A Hawaiian friend once responded to my offer of grits with a counteroffer of poi. This country boy doesn't eat anything purple, but my friend made her point that grits is a foreign food to most people because they've only experienced the white, treacle-like soup that someone topped with maple syrup then dared to call grits. Good grits are yellow, extra-coarse, and fixed with those staples of Southern cooking: salt and butter. They're meant to be used as a cooking base and mixed with whatever you have — scrambled eggs, crumbled sausage, cheese, spinach, fish.

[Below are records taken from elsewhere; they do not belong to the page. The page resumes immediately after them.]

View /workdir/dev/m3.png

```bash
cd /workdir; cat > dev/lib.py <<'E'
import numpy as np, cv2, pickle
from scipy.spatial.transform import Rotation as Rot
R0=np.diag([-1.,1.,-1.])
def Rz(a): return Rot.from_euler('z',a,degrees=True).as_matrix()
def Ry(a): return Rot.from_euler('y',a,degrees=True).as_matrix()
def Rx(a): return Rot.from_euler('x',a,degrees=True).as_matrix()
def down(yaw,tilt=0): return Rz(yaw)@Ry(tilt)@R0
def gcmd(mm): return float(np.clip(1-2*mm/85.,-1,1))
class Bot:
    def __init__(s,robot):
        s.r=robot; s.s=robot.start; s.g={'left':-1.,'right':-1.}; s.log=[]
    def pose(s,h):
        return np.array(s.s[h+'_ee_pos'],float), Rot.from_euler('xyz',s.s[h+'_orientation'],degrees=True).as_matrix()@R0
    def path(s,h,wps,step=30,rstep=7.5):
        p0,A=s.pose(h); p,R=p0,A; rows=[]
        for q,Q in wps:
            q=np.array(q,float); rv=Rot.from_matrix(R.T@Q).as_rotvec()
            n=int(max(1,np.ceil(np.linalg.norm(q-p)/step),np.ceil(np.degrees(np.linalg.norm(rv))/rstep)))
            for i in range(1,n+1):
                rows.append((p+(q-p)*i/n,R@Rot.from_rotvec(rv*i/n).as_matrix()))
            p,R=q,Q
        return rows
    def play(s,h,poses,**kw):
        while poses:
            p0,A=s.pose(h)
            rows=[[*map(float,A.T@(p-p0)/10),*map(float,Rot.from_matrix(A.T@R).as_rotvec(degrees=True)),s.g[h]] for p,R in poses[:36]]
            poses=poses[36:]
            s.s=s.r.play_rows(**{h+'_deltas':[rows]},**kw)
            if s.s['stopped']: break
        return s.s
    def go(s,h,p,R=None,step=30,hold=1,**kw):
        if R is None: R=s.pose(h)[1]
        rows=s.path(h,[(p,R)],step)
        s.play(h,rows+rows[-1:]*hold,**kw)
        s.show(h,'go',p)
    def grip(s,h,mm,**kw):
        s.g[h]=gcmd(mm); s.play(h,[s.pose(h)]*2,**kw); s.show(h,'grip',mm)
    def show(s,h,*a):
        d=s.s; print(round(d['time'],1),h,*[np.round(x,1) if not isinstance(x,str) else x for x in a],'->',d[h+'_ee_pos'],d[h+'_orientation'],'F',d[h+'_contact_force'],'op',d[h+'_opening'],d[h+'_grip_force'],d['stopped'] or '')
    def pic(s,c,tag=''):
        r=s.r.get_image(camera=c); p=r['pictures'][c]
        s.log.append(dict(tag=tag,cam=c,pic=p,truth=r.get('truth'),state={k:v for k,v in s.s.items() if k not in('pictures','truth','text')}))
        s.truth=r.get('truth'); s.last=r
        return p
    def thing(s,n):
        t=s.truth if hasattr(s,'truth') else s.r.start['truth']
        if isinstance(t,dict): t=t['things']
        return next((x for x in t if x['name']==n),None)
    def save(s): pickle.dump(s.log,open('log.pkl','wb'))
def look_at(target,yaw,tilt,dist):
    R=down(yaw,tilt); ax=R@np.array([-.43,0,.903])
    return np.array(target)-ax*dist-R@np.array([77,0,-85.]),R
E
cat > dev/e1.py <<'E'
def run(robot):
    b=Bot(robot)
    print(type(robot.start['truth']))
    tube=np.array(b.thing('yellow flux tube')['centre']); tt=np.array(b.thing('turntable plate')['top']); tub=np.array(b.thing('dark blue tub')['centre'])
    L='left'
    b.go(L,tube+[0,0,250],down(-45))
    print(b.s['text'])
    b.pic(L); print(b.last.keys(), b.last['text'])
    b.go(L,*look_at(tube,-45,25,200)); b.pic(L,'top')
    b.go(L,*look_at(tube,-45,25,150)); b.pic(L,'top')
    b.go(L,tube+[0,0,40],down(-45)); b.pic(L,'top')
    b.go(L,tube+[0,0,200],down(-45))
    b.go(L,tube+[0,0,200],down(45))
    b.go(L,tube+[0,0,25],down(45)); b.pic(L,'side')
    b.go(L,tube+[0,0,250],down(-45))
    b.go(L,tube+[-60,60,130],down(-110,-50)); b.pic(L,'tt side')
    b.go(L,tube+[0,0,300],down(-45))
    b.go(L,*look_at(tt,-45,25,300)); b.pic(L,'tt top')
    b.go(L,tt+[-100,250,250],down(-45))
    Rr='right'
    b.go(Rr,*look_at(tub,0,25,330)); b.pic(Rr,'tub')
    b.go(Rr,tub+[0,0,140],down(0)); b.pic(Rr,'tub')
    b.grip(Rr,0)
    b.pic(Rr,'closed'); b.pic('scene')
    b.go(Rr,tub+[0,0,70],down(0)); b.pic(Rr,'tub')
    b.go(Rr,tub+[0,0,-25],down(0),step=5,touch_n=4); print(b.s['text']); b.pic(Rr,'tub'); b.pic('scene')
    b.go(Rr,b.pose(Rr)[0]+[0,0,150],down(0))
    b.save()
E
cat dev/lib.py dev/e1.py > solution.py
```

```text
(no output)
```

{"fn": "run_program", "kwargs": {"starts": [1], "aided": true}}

And if you didn't know that grits are the coarse grains sieved from cornmeal, you do now. An entire industry has grown up in the South selling grit gloves for picking grits from grit bushes to folks from somewhere else who don't know any better. Get your grits from a health-food store or an online vendor that grinds grits and meal from local ingredients, and make sure it's coarse and the best you can find.
Good Food, Common Ground
Teresa and Al Jacobs.
Teresa and I have been back home in Georgia for a few years now, our photo album filled with memories aboard Grace. So many pictures show us in the cockpit with fellow cruisers, toasting a fine sunset and meal in some out-of-the-way anchorage. Boating may be a solitary business, but the most enduring memories we hold from our days on the water are of friends and all the stuff we did,so we could look back and say, "By God, I tried to be all I could be." I've ridden a C130 Hercules transport out of KheSanh, an M1 tank across Iraq, and relied on my own judgment and guts in places like Current Cut.
Now, when I make grits for a weekend family breakfast, it brings me back to that boat, and to the taste of fresh langouste in a place painted with pastel watercolors.